Multimodal large language models (MLLMs) represent a cutting-edge area in artificial intelligence, combining diverse data modalities like text, images, and even video to build a unified understanding across domains. These models are being developed to tackle increasingly complex tasks such as visual question answering, text-to-image generation, and multi-modal data interpretation. The ultimate goal of MLLMs is to empower AI systems to reason and infer with capabilities similar to human cognition by simultaneously understanding multiple data forms. This field has seen rapid advancements, yet there remains a challenge in creating models that can integrate these diverse inputs while maintaining high performance, scalability, and generalization.

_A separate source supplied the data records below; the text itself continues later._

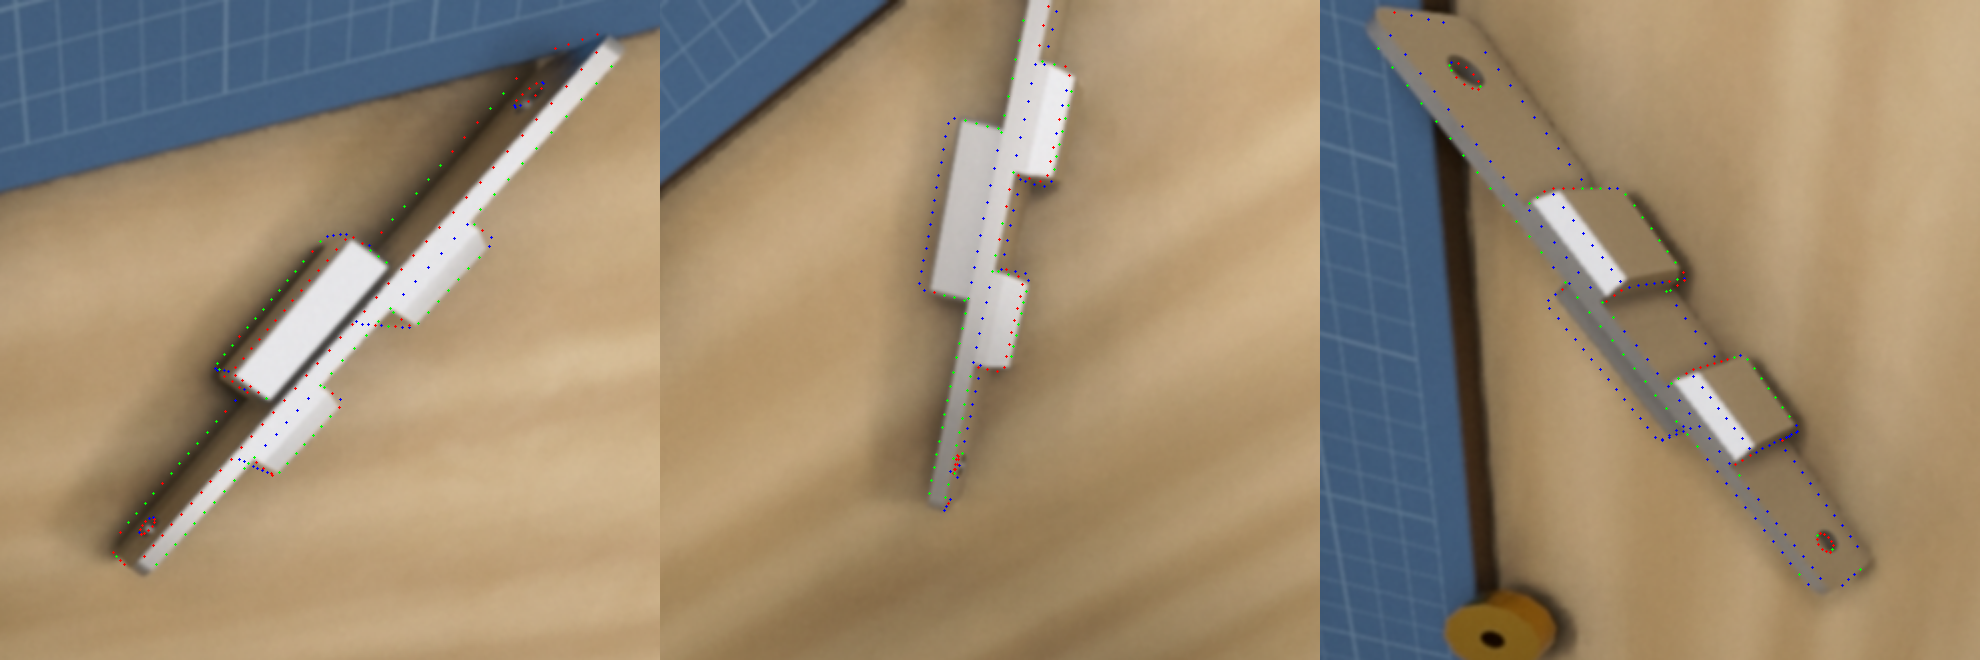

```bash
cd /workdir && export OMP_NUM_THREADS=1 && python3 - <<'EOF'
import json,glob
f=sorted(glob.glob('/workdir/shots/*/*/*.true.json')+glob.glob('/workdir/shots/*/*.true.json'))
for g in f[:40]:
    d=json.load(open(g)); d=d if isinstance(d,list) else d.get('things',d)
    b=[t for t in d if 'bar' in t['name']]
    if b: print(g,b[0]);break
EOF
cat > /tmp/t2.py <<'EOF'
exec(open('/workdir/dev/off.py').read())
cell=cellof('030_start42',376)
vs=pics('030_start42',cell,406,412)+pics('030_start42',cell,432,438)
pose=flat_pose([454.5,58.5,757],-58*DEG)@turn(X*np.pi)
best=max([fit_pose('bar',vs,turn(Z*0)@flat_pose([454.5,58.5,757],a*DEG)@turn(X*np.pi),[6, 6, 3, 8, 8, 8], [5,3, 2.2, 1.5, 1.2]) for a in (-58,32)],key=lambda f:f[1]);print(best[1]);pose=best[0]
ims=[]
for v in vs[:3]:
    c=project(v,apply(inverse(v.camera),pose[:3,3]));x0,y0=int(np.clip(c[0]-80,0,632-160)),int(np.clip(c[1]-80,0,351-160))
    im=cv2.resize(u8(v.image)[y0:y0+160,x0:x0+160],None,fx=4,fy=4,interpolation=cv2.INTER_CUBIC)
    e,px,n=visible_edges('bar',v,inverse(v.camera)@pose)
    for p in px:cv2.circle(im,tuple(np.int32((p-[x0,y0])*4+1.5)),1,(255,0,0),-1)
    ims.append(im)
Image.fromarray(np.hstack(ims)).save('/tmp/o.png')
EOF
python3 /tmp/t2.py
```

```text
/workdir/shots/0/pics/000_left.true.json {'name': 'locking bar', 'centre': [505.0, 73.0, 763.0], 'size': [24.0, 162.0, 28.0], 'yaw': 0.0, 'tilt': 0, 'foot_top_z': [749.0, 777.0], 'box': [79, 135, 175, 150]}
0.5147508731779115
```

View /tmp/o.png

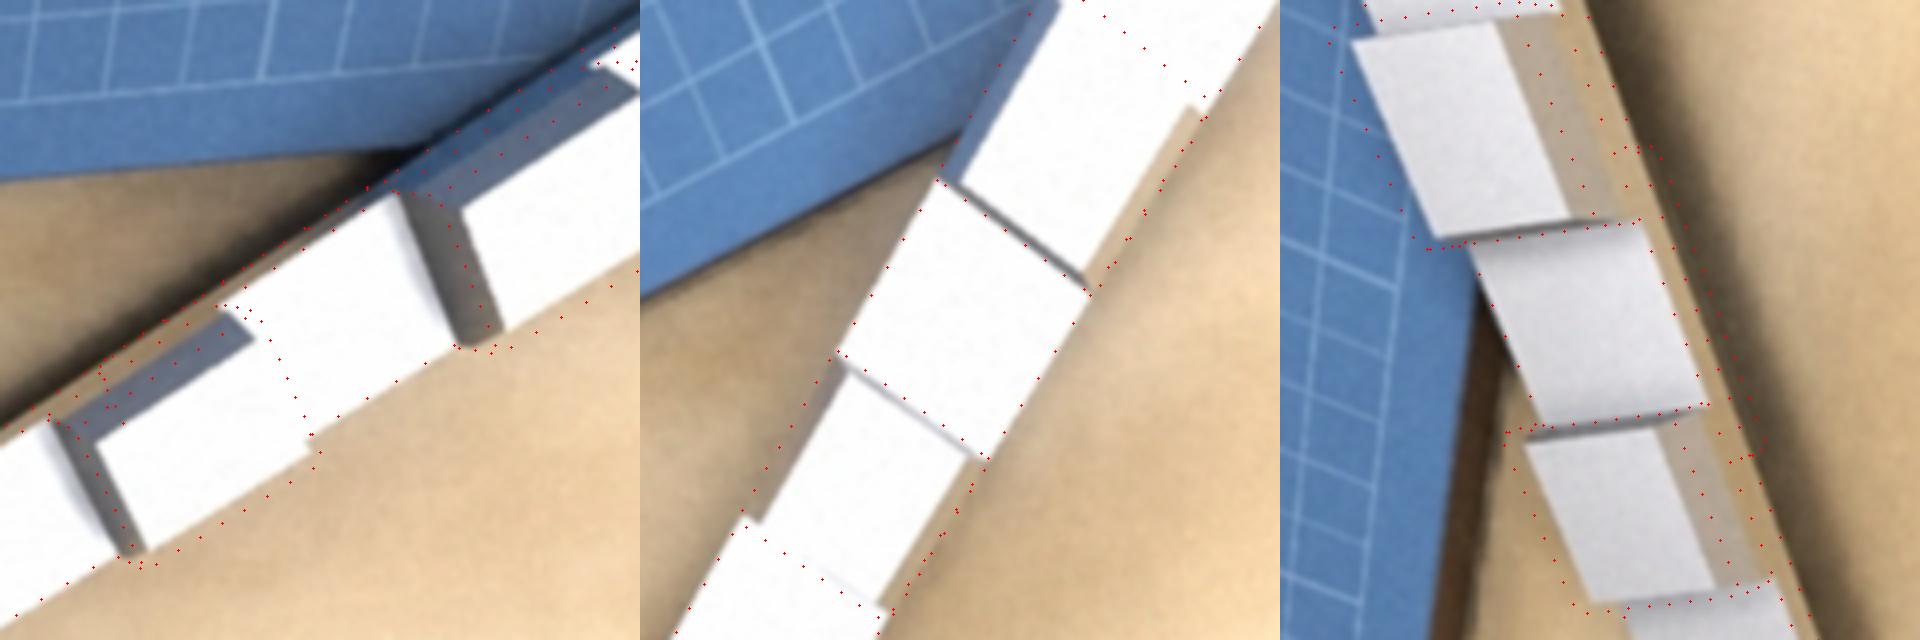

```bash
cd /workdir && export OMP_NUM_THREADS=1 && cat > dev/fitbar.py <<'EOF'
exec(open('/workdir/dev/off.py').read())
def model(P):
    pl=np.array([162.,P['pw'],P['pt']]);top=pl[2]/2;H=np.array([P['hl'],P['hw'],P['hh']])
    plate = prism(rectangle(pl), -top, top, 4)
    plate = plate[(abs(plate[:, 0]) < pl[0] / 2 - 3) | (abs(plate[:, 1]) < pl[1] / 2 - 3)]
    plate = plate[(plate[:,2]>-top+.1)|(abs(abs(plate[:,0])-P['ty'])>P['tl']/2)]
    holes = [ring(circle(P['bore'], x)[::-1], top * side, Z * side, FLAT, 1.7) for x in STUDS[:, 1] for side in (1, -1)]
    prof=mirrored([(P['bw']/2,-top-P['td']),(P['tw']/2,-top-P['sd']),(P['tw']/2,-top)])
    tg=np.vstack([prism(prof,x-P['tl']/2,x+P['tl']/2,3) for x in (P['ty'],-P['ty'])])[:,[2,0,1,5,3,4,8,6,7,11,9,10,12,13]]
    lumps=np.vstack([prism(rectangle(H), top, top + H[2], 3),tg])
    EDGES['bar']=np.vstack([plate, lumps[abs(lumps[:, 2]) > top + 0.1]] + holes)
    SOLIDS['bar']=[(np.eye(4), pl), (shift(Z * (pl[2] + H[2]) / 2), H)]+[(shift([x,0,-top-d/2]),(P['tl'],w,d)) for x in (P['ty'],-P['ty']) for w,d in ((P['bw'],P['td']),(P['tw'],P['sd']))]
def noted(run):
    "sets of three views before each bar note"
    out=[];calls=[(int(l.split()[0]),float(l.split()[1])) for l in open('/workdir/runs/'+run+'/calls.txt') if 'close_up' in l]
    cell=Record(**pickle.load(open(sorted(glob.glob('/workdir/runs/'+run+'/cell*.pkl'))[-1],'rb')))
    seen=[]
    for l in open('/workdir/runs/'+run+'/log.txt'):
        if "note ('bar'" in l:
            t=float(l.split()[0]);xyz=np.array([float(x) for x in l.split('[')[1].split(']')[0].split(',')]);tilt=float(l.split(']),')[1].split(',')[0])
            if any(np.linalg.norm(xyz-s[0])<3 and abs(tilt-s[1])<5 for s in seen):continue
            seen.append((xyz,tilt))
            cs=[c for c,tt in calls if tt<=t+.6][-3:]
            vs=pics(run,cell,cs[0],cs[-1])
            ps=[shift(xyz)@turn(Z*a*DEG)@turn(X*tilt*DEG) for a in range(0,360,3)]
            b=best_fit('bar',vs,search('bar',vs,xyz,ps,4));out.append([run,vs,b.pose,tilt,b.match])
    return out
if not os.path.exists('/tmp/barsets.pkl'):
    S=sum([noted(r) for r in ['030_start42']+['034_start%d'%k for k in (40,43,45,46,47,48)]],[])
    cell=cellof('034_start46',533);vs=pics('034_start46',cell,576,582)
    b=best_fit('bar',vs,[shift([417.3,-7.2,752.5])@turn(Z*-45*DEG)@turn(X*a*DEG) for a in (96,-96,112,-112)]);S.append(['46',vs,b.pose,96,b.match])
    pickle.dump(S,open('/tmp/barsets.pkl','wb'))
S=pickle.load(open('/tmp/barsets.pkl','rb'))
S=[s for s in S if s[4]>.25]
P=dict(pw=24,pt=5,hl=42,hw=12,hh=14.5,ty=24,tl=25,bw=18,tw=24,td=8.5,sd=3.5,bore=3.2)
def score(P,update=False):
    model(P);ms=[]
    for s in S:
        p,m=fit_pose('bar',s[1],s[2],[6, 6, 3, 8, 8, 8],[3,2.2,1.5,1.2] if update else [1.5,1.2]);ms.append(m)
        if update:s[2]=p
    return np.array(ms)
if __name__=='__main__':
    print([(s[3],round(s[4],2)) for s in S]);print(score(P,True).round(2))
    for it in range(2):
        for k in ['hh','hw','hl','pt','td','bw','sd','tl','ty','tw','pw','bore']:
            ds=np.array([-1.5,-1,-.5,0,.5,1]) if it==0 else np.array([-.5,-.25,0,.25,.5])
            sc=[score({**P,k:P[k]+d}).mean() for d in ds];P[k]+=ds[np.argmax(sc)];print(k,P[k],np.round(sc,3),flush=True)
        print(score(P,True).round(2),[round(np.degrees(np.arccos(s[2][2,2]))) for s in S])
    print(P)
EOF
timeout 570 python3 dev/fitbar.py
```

One of the critical problems faced by the development of MLLMs is achieving a robust interaction between different data types. Existing models often need help to balance text and visual information processing, which leads to a drop in performance when handling text-rich images or fine-grained visual grounding tasks. Furthermore, these models need help maintaining a high degree of contextual understanding when operating across multiple images. As the demand for more versatile models grows, researchers are looking for innovative ways to enhance MLLMs’ ability to tackle these challenges, thereby enabling the models to seamlessly handle complex scenarios without sacrificing efficiency or accuracy.
Traditional approaches to MLLMs mainly rely on single-modality training and do not leverage the full potential of combining visual and textual data. This results in a model that can excel in either language or visual tasks but struggles in multimodal contexts. Although recent approaches have integrated larger datasets and more complex architectures, they still suffer from inefficiencies in combining the two data types. There is a growing need for models that can perform well on tasks that require interaction between images and text, such as object referencing and visual reasoning while remaining computationally feasible and deployable at scale.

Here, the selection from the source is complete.